Allach/Untermenzing:Irrtum mit fatalen Folgen

Abgeholzte Bäume Allach entlang der ICE Strecke

Trauriger Anblick: Von den Bäumen sind nur noch Stümpfe geblieben.

(Foto: Florian Peljak)

Niemand fühlte sich für Bäume und Sträucher an der Ludwigsfelder Straße zuständig, jetzt musste gerodet werden

Von Anita Naujokat, Allach/Untermenzing

Die Anwohner waren in Aufruhr, der immer noch nachhallt: Einige Allee- und acht andere Bäume, darunter eine Eberesche, ein Ahorn und mehrere Obstbäume, sind im Karree zwischen der Ludwigsfelder Straße, der Peter-Müller- und Spiegelbergstraße und der Ostseite der Bahnunterführung abgeholzt worden. Die Anwohner sprachen in mehreren Sitzungen des Bezirkausschusses von einer "Radikalmaßnahme" und einem "Schildbürgerstreich".

Die Bäume waren im Zuge des Ausbaus der ICE-Strecke München-Ingolstadt vor mehr als zehn Jahren als ökologischer Ausgleich für das Kreuzungsbauwerk der Unterführung angepflanzt worden. Für die Anrainer bedeuteten sie neben schönem Grün auch einen guten Emissions- und Sichtschutz, zudem habe das Wurzelwerk des Bewuchses im Lauf der Zeit die Bahnböschung befestigt und weitere Erdrutsche verhindert. Außerdem ärgern sich die Betroffenen, dass sie mit keinem Wort über die Abholzaktion informiert worden sind.

Der Bezirksausschuss stand zunächst auch vor einem Rätsel. Nun aber ist klar, dass die Bäume einem länger zurückliegenden Irrtum der Bahn zum Opfer gefallen sind. Wie die im Planungsreferat angesiedelte Untere Naturschutzbehörde mitteilte, waren Herstellung und Pflege der Ausgleichsfläche vertraglich zwischen der Deutschen Bahn Projektbau und der Stadt geregelt. Allerdings habe die Bahn nach Ablauf der anfänglichen Pflegezeit die Hege eingestellt, sodass die festgesetzten naturschutzfachlichen Ziele verfehlt worden seien. Sie hätten nur noch mit einer Neuanlage der Fläche oder erheblichen Nachbesserungsmaßnahmen in nicht mehr vertretbarem Aufwand erreicht werden können. Laut Planungsreferatssprecher Thorsten Vogel hatte die Bahn die Pflege nach zwei Jahren eingestellt - so lange dauert es, bis Bäumchen und Sträucher einigermaßen verwurzelt sind -, weil sie irrtümlich angenommen hatte, dass danach das Baureferat zuständig sei. Bis der Fehler bemerkt wurde und man sich gegenseitig ins Benehmen gesetzt hatte, war das Grundstück "verkommen", sagt Vogel.

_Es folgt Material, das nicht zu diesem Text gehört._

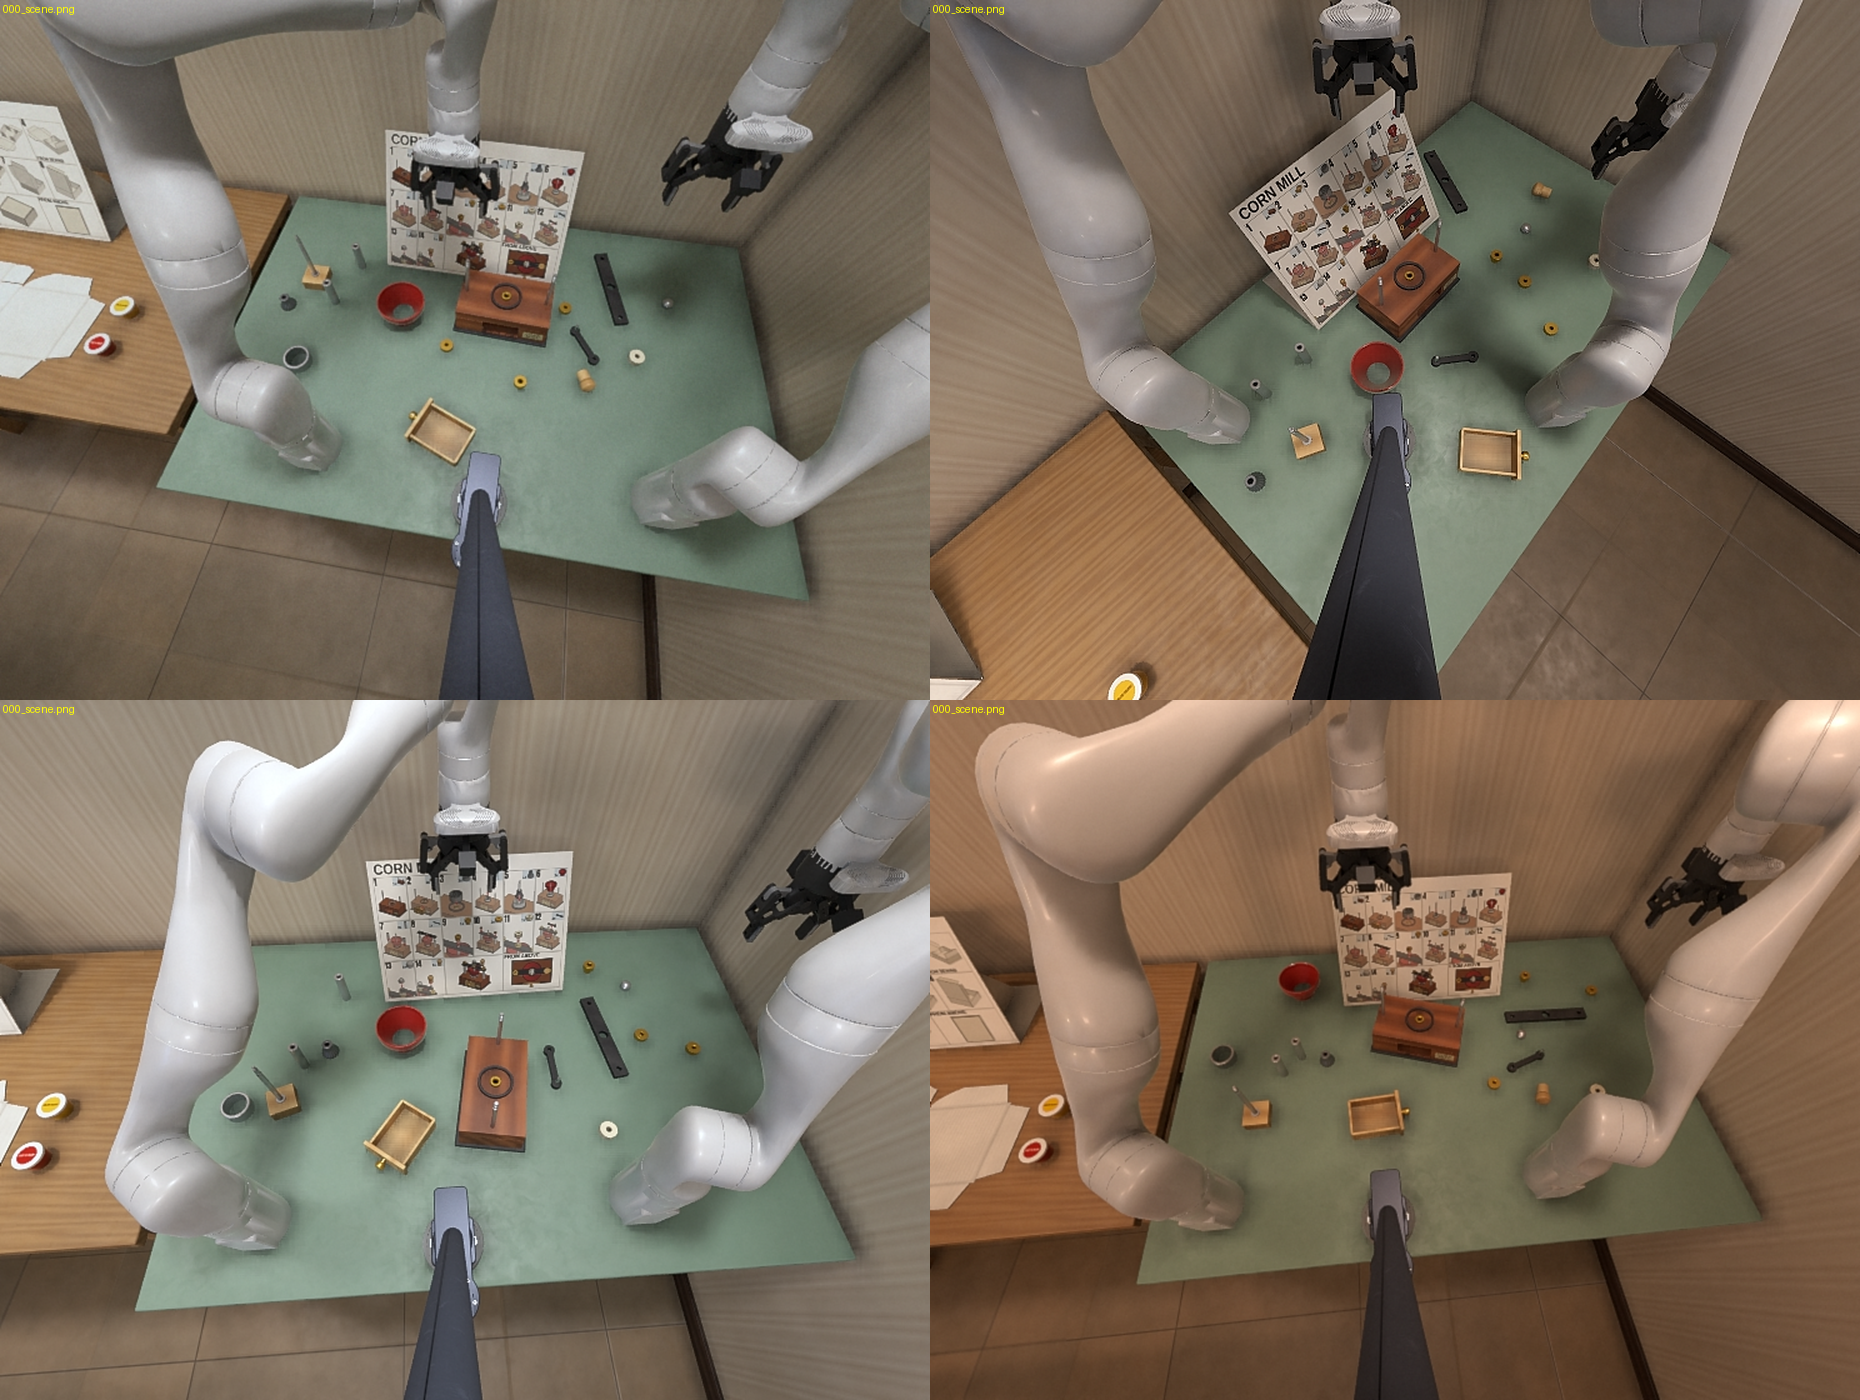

Die jahrelang unterlassene Pflege hatte Folgen: Sträucher starben ab, völlig neue Arten wuchsen, Laub verrottete auf dem Boden, Gras verfilzte. So beschreibt die Untere Naturschutzbehörde den Zustand. Dadurch war der Boden mit Nährstoffen getränkt, auf dem sich Brennnesseln und andere schnellwüchsige hohe Pflanzen ausbreiteten. Entwickelt werden sollte aber Magerrasen, der den Austausch von Tieren und Pflanzen zwischen den noch vorhandenen wertvollen Magerrasenbeständen in der Allacher Steppenheide im Osten mit südlich und nördlich gelegenen Lebensräumen ermöglicht. Zudem sei die Stelle eine der wenigen, die geeignet sei, die beim Bahnausbau verloren gegangenen trockenen, mageren und offenen Gebiete zu ersetzen. Deren Neuschaffung habe die Regierung von Oberbayern seinerzeit im Planfeststellungsbescheid zum Streckenausbau eigens festgesetzt.

Jetzt muss wieder der Oberboden abgetragen werden, danach wird erneut Streugut aus geschützten Flächen der Steppenheide ausgebracht. Weil eine von Bäumen beschattete Magerwiese ihre Funktion nicht erfüllen kann und sie die Pflege für die Stadt erheblich erschweren und verteuern würde, mussten auch einige Bäume und Sträucher weichen. Die Kosten übernehme die Bahn, sagt Vogel. Danach sei das städtische Baureferat zuständig.

Die Anwohner tröstet das alles nur wenig. "Da werden Obstbäume abgesägt und dafür sollen jetzt Magerrasen und Bienen kommen", entrüstet sich eine Frau. "Wer will denn schon Magerrasen?", fragt ein Mann, "wir wollen es feucht, damit mehr Regen kommt."